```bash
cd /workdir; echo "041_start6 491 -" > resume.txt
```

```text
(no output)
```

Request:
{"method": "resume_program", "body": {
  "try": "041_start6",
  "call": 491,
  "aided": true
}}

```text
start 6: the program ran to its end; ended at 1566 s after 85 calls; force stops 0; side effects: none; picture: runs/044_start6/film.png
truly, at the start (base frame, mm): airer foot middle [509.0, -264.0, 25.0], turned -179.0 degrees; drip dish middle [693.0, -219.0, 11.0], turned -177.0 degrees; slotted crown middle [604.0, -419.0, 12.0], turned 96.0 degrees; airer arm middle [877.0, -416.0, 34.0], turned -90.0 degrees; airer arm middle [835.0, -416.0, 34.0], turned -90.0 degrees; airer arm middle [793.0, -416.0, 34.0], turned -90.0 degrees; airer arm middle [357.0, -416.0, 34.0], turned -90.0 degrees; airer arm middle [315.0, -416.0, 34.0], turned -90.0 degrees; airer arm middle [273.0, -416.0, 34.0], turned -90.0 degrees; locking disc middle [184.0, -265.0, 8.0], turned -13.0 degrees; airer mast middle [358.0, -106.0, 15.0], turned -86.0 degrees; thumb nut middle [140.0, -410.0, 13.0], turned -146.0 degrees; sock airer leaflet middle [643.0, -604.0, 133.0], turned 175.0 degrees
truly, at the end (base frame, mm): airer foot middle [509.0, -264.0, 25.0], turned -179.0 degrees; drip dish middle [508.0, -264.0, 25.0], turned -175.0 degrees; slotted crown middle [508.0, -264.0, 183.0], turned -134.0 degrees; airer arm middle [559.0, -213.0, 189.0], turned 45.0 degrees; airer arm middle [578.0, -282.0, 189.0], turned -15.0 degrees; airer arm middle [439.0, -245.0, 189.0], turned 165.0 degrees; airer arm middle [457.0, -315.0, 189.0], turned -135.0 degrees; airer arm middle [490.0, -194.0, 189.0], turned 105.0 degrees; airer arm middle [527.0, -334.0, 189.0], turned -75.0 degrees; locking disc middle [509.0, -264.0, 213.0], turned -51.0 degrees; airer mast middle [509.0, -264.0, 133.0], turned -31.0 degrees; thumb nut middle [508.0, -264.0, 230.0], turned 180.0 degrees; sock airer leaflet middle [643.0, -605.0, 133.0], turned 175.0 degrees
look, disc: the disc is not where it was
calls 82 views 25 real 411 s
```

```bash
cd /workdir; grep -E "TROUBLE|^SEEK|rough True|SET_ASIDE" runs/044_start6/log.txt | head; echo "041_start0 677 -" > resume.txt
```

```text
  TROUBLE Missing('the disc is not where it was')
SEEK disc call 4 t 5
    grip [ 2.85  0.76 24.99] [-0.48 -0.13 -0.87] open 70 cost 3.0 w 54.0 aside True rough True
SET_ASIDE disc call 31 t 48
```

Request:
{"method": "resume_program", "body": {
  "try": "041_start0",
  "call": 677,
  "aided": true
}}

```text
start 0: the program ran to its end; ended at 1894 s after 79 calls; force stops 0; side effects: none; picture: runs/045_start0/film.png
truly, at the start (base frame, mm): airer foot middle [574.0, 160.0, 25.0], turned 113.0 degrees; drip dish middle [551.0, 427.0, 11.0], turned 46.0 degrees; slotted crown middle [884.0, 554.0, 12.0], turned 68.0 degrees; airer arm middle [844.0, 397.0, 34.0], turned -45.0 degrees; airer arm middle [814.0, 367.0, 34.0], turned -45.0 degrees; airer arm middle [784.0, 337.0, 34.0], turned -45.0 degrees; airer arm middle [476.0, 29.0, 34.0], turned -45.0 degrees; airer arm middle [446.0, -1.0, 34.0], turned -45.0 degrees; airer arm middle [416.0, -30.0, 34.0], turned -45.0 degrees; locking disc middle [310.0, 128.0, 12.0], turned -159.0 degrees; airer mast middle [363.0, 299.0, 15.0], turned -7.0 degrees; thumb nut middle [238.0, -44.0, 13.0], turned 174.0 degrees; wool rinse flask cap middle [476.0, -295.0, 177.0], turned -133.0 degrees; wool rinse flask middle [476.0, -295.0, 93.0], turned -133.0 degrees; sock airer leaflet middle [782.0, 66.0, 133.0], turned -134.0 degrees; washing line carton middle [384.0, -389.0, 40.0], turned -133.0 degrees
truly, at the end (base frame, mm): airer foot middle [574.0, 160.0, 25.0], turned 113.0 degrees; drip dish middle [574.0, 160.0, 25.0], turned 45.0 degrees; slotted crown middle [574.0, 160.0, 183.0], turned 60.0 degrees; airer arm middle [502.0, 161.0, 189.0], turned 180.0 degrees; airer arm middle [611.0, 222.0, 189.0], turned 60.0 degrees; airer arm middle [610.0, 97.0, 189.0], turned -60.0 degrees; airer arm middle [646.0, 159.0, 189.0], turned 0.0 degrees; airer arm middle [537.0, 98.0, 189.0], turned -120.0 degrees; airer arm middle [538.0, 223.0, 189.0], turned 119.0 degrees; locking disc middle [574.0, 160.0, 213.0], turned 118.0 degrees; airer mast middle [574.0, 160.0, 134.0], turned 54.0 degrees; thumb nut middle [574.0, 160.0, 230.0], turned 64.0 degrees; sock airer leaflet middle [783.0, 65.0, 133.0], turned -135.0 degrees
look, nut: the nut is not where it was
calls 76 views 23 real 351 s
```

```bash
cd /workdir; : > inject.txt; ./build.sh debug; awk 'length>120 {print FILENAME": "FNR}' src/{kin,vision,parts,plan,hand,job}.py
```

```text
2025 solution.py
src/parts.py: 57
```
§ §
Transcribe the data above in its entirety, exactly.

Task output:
```bash
cd /workdir; echo "041_start6 491 -" > resume.txt
```

```text
(no output)
```

Request:
{"method": "resume_program", "body": {
  "try": "041_start6",
  "call": 491,
  "aided": true
}}

```text
start 6: the program ran to its end; ended at 1566 s after 85 calls; force stops 0; side effects: none; picture: runs/044_start6/film.png
truly, at the start (base frame, mm): airer foot middle [509.0, -264.0, 25.0], turned -179.0 degrees; drip dish middle [693.0, -219.0, 11.0], turned -177.0 degrees; slotted crown middle [604.0, -419.0, 12.0], turned 96.0 degrees; airer arm middle [877.0, -416.0, 34.0], turned -90.0 degrees; airer arm middle [835.0, -416.0, 34.0], turned -90.0 degrees; airer arm middle [793.0, -416.0, 34.0], turned -90.0 degrees; airer arm middle [357.0, -416.0, 34.0], turned -90.0 degrees; airer arm middle [315.0, -416.0, 34.0], turned -90.0 degrees; airer arm middle [273.0, -416.0, 34.0], turned -90.0 degrees; locking disc middle [184.0, -265.0, 8.0], turned -13.0 degrees; airer mast middle [358.0, -106.0, 15.0], turned -86.0 degrees; thumb nut middle [140.0, -410.0, 13.0], turned -146.0 degrees; sock airer leaflet middle [643.0, -604.0, 133.0], turned 175.0 degrees
truly, at the end (base frame, mm): airer foot middle [509.0, -264.0, 25.0], turned -179.0 degrees; drip dish middle [508.0, -264.0, 25.0], turned -175.0 degrees; slotted crown middle [508.0, -264.0, 183.0], turned -134.0 degrees; airer arm middle [559.0, -213.0, 189.0], turned 45.0 degrees; airer arm middle [578.0, -282.0, 189.0], turned -15.0 degrees; airer arm middle [439.0, -245.0, 189.0], turned 165.0 degrees; airer arm middle [457.0, -315.0, 189.0], turned -135.0 degrees; airer arm middle [490.0, -194.0, 189.0], turned 105.0 degrees; airer arm middle [527.0, -334.0, 189.0], turned -75.0 degrees; locking disc middle [509.0, -264.0, 213.0], turned -51.0 degrees; airer mast middle [509.0, -264.0, 133.0], turned -31.0 degrees; thumb nut middle [508.0, -264.0, 230.0], turned 180.0 degrees; sock airer leaflet middle [643.0, -605.0, 133.0], turned 175.0 degrees
look, disc: the disc is not where it was
calls 82 views 25 real 411 s
```

```bash
cd /workdir; grep -E "TROUBLE|^SEEK|rough True|SET_ASIDE" runs/044_start6/log.txt | head; echo "041_start0 677 -" > resume.txt
```

```text
  TROUBLE Missing('the disc is not where it was')
SEEK disc call 4 t 5
    grip [ 2.85  0.76 24.99] [-0.48 -0.13 -0.87] open 70 cost 3.0 w 54.0 aside True rough True
SET_ASIDE disc call 31 t 48
```

Request:
{"method": "resume_program", "body": {
  "try": "041_start0",
  "call": 677,
  "aided": true
}}

```text
start 0: the program ran to its end; ended at 1894 s after 79 calls; force stops 0; side effects: none; picture: runs/045_start0/film.png
truly, at the start (base frame, mm): airer foot middle [574.0, 160.0, 25.0], turned 113.0 degrees; drip dish middle [551.0, 427.0, 11.0], turned 46.0 degrees; slotted crown middle [884.0, 554.0, 12.0], turned 68.0 degrees; airer arm middle [844.0, 397.0, 34.0], turned -45.0 degrees; airer arm middle [814.0, 367.0, 34.0], turned -45.0 degrees; airer arm middle [784.0, 337.0, 34.0], turned -45.0 degrees; airer arm middle [476.0, 29.0, 34.0], turned -45.0 degrees; airer arm middle [446.0, -1.0, 34.0], turned -45.0 degrees; airer arm middle [416.0, -30.0, 34.0], turned -45.0 degrees; locking disc middle [310.0, 128.0, 12.0], turned -159.0 degrees; airer mast middle [363.0, 299.0, 15.0], turned -7.0 degrees; thumb nut middle [238.0, -44.0, 13.0], turned 174.0 degrees; wool rinse flask cap middle [476.0, -295.0, 177.0], turned -133.0 degrees; wool rinse flask middle [476.0, -295.0, 93.0], turned -133.0 degrees; sock airer leaflet middle [782.0, 66.0, 133.0], turned -134.0 degrees; washing line carton middle [384.0, -389.0, 40.0], turned -133.0 degrees
truly, at the end (base frame, mm): airer foot middle [574.0, 160.0, 25.0], turned 113.0 degrees; drip dish middle [574.0, 160.0, 25.0], turned 45.0 degrees; slotted crown middle [574.0, 160.0, 183.0], turned 60.0 degrees; airer arm middle [502.0, 161.0, 189.0], turned 180.0 degrees; airer arm middle [611.0, 222.0, 189.0], turned 60.0 degrees; airer arm middle [610.0, 97.0, 189.0], turned -60.0 degrees; airer arm middle [646.0, 159.0, 189.0], turned 0.0 degrees; airer arm middle [537.0, 98.0, 189.0], turned -120.0 degrees; airer arm middle [538.0, 223.0, 189.0], turned 119.0 degrees; locking disc middle [574.0, 160.0, 213.0], turned 118.0 degrees; airer mast middle [574.0, 160.0, 134.0], turned 54.0 degrees; thumb nut middle [574.0, 160.0, 230.0], turned 64.0 degrees; sock airer leaflet middle [783.0, 65.0, 133.0], turned -135.0 degrees
look, nut: the nut is not where it was
calls 76 views 23 real 351 s
```

```bash
cd /workdir; : > inject.txt; ./build.sh debug; awk 'length>120 {print FILENAME": "FNR}' src/{kin,vision,parts,plan,hand,job}.py
```

```text
2025 solution.py
src/parts.py: 57
```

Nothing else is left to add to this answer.